If your life depended on it, could you instantly name the pitch of a car horn, or sing a middle C on cue? Odds are you could not, but there are a few students at Gunn who can.
Senior Jonathan Tsay and junior Christine Kim both have a unique ability called perfect pitch. Perfect pitch, also known as absolute pitch, is the ability to recognize any note and name it, or conversely produce any pitch on demand. Many of the great musicians, such as Jimi Hendrix, Stevie Wonder and Mariah Carey, have also been blessed with this ability.
Most people have a general sense of pitch that they use everyday to determine what sounds right and wrong. In individuals with perfect pitch, however, this ability is magnified and more finely tuned. Tsay, for example, can distinguish any piano note almost instantly, although “for an obscure instrument it’s more difficult and takes a couple of seconds to get used to,” he said.
Perfect pitch, like any skill, needs to be practiced to become honed and reliable. “When I was little, I could only hear ‘white-key’ notes,” Kim said. “If the note was a flat or sharp, I could not distinguish the different pitches. Even now, it takes me slightly longer to figure out certain chords when there are a lot of flats in the key signature.”
Tsay was introduced to music at a young age. He currently plays the piano, violin and erhu (a Chinese instrument similar to a violin) and finds his sense of pitch very useful. “It makes sight-reading a lot easier because you don’t have to focus on the pitch, only the rhythm,” Tsay said.
Tsay found his sense of perfect pitch at the age six when he started playing the piano, and found that the notes and tones came easily to him. Although anyone can improve their tone recognition with practice, Tsay feels perfect pitch is an innate ability. “You just realize you have it, you can’t learn it,” Tsay said.

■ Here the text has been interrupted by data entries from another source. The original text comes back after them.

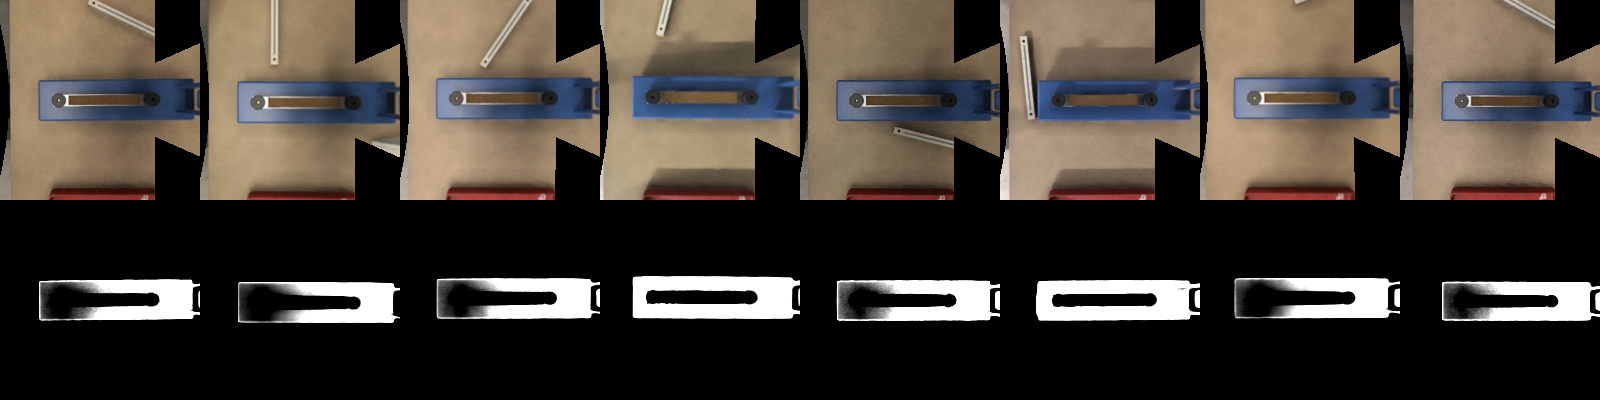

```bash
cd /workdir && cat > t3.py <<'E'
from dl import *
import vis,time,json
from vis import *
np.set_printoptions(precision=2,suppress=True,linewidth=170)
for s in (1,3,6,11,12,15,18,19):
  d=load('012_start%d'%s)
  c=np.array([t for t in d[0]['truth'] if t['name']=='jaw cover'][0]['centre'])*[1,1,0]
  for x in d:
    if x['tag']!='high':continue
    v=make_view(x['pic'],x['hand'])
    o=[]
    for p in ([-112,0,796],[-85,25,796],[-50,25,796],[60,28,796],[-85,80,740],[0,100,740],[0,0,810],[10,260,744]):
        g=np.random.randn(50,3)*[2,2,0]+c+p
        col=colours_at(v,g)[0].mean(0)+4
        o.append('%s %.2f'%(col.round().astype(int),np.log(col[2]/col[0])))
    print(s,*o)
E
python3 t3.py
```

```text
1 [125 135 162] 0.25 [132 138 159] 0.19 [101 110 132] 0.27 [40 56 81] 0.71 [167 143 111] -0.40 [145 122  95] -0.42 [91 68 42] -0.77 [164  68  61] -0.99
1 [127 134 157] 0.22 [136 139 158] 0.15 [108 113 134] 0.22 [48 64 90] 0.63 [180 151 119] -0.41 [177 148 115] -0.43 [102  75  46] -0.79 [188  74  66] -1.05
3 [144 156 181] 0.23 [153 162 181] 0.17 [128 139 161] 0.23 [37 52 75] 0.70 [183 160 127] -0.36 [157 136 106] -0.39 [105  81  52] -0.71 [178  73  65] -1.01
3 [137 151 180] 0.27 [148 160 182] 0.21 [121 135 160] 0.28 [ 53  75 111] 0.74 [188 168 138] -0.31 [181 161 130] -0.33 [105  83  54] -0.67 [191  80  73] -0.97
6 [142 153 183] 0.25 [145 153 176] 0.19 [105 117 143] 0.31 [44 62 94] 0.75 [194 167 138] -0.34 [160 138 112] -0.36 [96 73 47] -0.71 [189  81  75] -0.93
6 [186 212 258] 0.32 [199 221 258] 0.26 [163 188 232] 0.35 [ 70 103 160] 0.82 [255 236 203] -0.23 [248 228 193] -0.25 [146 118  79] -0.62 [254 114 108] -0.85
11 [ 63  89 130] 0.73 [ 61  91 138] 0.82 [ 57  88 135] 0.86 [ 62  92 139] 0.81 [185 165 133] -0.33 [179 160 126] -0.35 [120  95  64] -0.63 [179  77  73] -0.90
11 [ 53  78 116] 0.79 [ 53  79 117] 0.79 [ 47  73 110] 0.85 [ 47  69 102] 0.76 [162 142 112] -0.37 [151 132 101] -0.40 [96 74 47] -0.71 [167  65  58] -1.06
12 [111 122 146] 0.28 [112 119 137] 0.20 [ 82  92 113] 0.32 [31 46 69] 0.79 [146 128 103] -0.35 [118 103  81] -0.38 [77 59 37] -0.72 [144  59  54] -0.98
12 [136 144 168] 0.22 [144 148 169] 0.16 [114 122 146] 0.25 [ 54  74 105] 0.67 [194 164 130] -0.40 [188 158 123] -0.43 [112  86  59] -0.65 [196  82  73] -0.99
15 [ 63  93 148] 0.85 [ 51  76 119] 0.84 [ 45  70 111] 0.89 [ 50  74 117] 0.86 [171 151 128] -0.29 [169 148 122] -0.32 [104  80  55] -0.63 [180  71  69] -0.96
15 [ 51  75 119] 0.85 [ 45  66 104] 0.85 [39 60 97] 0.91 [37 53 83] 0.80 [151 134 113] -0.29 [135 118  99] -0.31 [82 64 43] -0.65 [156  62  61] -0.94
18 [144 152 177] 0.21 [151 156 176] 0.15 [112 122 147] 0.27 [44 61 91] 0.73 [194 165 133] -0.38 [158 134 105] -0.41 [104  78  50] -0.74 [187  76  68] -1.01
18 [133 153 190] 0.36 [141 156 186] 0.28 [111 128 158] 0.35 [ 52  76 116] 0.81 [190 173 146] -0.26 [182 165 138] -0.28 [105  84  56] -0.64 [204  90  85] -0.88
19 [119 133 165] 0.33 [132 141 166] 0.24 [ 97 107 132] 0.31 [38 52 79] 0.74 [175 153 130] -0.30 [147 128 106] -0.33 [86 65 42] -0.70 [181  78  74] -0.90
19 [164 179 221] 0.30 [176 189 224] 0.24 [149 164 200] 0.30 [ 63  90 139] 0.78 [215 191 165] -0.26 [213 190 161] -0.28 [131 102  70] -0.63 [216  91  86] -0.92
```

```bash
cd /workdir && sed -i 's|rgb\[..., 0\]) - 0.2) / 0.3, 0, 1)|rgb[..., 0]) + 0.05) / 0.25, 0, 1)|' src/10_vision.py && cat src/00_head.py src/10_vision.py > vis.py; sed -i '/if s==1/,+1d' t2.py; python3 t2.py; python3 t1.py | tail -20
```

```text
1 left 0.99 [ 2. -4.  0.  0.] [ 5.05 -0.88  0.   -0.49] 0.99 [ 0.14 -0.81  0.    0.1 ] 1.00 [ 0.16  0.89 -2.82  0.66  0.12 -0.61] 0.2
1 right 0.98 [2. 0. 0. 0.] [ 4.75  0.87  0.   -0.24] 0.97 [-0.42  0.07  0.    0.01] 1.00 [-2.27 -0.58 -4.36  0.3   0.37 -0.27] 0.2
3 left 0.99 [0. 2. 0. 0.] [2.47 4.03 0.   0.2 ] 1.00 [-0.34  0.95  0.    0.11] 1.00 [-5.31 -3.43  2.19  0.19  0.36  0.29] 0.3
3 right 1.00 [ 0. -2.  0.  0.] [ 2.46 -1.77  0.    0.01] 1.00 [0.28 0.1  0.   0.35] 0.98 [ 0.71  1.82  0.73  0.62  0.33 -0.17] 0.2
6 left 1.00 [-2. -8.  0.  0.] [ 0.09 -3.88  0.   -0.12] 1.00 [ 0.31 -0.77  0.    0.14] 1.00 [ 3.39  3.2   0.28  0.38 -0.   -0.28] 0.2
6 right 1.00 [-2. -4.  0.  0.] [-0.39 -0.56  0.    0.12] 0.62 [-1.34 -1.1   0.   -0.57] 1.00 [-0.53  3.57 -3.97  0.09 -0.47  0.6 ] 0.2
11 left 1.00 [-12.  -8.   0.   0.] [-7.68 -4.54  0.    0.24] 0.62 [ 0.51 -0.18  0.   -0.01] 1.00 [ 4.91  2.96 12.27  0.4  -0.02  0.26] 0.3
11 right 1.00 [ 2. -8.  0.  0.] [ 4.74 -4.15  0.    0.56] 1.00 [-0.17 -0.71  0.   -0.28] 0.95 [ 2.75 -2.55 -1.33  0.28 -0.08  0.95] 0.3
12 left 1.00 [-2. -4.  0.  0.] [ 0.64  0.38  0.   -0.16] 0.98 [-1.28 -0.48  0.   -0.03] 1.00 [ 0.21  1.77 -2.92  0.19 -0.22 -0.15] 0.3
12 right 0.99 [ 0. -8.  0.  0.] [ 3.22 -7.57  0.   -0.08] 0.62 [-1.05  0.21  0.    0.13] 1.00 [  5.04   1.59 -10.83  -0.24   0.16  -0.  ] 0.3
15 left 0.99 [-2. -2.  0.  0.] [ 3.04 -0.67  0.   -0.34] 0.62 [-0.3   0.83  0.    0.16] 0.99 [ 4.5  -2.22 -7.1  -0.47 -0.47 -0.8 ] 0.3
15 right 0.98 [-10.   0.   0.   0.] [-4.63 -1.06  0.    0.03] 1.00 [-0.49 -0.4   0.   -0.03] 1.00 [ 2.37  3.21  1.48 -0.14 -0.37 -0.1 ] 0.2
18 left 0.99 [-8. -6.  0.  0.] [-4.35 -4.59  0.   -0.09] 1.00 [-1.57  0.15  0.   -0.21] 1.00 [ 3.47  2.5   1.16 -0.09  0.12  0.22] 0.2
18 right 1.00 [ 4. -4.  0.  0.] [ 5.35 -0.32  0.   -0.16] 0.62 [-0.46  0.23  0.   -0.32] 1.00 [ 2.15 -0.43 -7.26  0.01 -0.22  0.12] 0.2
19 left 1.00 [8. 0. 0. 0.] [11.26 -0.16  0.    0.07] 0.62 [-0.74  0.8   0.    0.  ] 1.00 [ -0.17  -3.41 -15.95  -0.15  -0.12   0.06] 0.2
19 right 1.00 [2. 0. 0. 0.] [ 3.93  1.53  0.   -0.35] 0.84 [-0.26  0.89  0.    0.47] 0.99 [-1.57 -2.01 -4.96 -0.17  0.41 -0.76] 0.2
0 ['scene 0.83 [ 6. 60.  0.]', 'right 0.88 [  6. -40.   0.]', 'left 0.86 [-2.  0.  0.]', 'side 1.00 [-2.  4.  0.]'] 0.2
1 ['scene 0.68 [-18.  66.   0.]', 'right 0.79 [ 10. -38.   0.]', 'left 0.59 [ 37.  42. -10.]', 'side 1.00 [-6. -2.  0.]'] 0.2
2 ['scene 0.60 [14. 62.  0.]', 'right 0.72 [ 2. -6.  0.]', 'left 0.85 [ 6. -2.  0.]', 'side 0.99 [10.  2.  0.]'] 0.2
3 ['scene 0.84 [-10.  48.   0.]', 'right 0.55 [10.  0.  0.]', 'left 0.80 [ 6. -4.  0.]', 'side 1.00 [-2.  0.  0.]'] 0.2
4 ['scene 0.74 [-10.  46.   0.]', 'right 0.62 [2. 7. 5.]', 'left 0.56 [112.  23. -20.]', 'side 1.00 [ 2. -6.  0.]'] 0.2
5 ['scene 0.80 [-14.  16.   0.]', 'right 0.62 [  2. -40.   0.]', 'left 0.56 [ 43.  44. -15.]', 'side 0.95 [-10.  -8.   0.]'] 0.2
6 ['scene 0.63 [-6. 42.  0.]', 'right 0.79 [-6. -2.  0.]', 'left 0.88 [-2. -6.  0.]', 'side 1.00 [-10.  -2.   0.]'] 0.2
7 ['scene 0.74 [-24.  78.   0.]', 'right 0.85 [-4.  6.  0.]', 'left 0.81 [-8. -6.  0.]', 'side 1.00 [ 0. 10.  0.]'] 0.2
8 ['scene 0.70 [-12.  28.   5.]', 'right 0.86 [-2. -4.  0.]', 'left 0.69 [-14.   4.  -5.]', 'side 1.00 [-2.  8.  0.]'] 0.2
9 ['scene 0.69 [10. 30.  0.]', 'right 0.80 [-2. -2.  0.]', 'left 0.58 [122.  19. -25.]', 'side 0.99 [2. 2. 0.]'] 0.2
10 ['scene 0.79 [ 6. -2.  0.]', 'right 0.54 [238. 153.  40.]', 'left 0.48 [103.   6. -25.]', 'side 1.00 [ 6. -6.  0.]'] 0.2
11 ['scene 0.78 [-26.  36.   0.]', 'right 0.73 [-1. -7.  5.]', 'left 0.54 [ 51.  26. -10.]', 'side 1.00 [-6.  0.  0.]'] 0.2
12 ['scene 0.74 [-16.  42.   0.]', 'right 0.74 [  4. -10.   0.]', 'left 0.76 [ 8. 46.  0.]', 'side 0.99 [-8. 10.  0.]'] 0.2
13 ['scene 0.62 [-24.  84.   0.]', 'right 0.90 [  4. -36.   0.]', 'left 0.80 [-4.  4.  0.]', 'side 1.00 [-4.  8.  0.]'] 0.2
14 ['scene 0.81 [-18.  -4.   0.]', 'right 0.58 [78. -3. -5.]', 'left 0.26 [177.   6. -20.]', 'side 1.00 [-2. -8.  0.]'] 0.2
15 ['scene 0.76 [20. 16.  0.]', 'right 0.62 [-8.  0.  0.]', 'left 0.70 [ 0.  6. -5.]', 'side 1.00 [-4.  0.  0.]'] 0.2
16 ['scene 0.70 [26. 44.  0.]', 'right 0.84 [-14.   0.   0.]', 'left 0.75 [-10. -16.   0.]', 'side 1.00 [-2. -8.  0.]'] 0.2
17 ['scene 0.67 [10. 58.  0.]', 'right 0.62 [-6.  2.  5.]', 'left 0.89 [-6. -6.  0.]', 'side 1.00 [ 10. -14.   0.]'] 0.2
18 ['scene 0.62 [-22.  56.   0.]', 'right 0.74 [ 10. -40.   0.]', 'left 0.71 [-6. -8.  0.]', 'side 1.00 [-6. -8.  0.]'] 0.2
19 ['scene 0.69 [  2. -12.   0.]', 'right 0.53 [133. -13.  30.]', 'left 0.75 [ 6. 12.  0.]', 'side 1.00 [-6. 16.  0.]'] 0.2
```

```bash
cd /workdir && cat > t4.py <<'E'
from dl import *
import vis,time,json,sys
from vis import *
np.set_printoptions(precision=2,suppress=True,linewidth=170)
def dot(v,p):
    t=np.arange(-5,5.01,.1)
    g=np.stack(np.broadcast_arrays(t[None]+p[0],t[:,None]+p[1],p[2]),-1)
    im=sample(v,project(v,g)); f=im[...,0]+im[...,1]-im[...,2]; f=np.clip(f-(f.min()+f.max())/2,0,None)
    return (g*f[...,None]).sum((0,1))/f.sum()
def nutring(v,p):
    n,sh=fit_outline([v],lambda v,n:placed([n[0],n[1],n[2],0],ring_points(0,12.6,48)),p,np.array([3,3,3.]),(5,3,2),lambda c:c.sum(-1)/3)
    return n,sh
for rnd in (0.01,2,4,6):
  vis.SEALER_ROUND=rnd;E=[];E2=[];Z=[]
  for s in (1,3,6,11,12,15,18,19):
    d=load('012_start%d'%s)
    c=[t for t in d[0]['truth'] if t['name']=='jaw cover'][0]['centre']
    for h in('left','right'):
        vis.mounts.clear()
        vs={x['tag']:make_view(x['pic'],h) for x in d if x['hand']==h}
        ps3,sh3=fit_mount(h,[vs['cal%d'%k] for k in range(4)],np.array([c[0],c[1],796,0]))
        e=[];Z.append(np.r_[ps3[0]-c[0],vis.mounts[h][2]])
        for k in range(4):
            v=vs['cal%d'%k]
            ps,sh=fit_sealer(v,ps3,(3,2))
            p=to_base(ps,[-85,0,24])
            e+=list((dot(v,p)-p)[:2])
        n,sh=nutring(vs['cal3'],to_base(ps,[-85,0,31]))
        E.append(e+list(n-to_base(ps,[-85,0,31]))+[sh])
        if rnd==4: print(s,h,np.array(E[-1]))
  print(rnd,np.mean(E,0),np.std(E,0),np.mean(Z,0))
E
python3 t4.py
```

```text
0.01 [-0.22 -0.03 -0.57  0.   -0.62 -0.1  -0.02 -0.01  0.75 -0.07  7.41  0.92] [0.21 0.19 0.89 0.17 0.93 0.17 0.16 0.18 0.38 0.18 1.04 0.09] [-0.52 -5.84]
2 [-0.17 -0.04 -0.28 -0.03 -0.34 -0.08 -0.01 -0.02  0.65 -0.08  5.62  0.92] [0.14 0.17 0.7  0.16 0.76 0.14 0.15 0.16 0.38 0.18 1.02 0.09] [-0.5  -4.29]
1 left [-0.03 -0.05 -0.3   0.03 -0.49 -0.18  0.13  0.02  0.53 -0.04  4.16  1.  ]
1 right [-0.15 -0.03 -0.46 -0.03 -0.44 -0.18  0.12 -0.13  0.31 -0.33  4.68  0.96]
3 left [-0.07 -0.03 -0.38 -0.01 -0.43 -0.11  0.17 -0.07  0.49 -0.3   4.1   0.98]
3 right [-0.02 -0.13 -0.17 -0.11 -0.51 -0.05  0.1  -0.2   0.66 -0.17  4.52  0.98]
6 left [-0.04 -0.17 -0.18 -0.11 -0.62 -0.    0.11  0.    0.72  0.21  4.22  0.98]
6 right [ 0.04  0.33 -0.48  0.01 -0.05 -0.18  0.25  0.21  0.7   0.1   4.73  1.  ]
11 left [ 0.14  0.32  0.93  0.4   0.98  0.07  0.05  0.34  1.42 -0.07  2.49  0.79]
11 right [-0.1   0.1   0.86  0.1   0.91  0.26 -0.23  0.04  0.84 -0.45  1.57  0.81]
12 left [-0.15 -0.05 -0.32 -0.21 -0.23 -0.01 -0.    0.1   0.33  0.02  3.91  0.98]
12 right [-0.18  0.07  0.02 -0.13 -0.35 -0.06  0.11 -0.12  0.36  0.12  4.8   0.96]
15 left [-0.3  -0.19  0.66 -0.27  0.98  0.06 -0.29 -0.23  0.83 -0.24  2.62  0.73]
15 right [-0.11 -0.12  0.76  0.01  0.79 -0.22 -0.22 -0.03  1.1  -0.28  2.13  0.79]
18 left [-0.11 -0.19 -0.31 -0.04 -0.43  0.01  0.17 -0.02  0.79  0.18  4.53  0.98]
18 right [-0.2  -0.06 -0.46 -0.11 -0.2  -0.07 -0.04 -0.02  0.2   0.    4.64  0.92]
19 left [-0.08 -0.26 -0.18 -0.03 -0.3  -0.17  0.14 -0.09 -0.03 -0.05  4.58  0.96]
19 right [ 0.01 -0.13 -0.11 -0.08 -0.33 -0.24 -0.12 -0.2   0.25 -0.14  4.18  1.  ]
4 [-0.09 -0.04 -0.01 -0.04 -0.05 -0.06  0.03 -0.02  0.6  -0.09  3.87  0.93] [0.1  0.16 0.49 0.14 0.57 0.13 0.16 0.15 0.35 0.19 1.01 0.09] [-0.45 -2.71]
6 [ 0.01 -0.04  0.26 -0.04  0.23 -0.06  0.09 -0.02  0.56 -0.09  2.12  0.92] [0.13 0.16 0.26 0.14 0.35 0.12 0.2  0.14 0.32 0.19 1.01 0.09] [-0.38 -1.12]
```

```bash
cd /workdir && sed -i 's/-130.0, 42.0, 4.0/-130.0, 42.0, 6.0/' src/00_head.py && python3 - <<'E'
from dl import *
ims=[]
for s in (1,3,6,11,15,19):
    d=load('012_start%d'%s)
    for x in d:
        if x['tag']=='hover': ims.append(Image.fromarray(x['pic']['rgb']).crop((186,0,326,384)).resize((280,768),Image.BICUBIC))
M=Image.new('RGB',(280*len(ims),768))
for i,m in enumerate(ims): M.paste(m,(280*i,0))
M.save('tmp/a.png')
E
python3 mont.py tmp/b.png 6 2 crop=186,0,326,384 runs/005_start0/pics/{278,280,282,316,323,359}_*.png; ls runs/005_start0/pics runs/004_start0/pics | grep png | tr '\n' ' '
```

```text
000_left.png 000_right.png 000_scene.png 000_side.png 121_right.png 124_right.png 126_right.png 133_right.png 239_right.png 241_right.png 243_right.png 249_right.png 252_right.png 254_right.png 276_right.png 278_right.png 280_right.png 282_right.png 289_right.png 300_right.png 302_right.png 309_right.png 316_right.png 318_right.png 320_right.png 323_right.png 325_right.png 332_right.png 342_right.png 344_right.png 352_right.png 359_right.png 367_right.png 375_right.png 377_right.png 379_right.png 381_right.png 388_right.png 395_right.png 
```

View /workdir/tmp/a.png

Others, however, believe that perfect pitch is an ability that anyone can learn with enough practice and time spent with music. “I became perfect pitch at a really young age because of my piano and violin studies,” sophomore Victor Zhu said. Zhu has played the piano since he was five years old, and he has spent so much time around music that the pitches now come naturally to him. Even though he first learned the notes on the piano, they also transfer over to everything else that he hears. “Pitches are universal,” Zhu said. “If you can name them on a piano, it’s the same with everything else.”
Despite the musical applications of perfect pitch, it can also be an annoyance at times because you cannot ignore imperfect tones or musical blunders, according to Tsay. “If you’re listening to somebody play something off tune, it just sounds like noise,” he said. A bombardment of notes can also confuse people with perfect pitch because of their inability to keep up with the pitch of each note. “When there are too many notes at the same time, and I can’t figure out the note names quickly enough, it drives me nuts,” Kim said.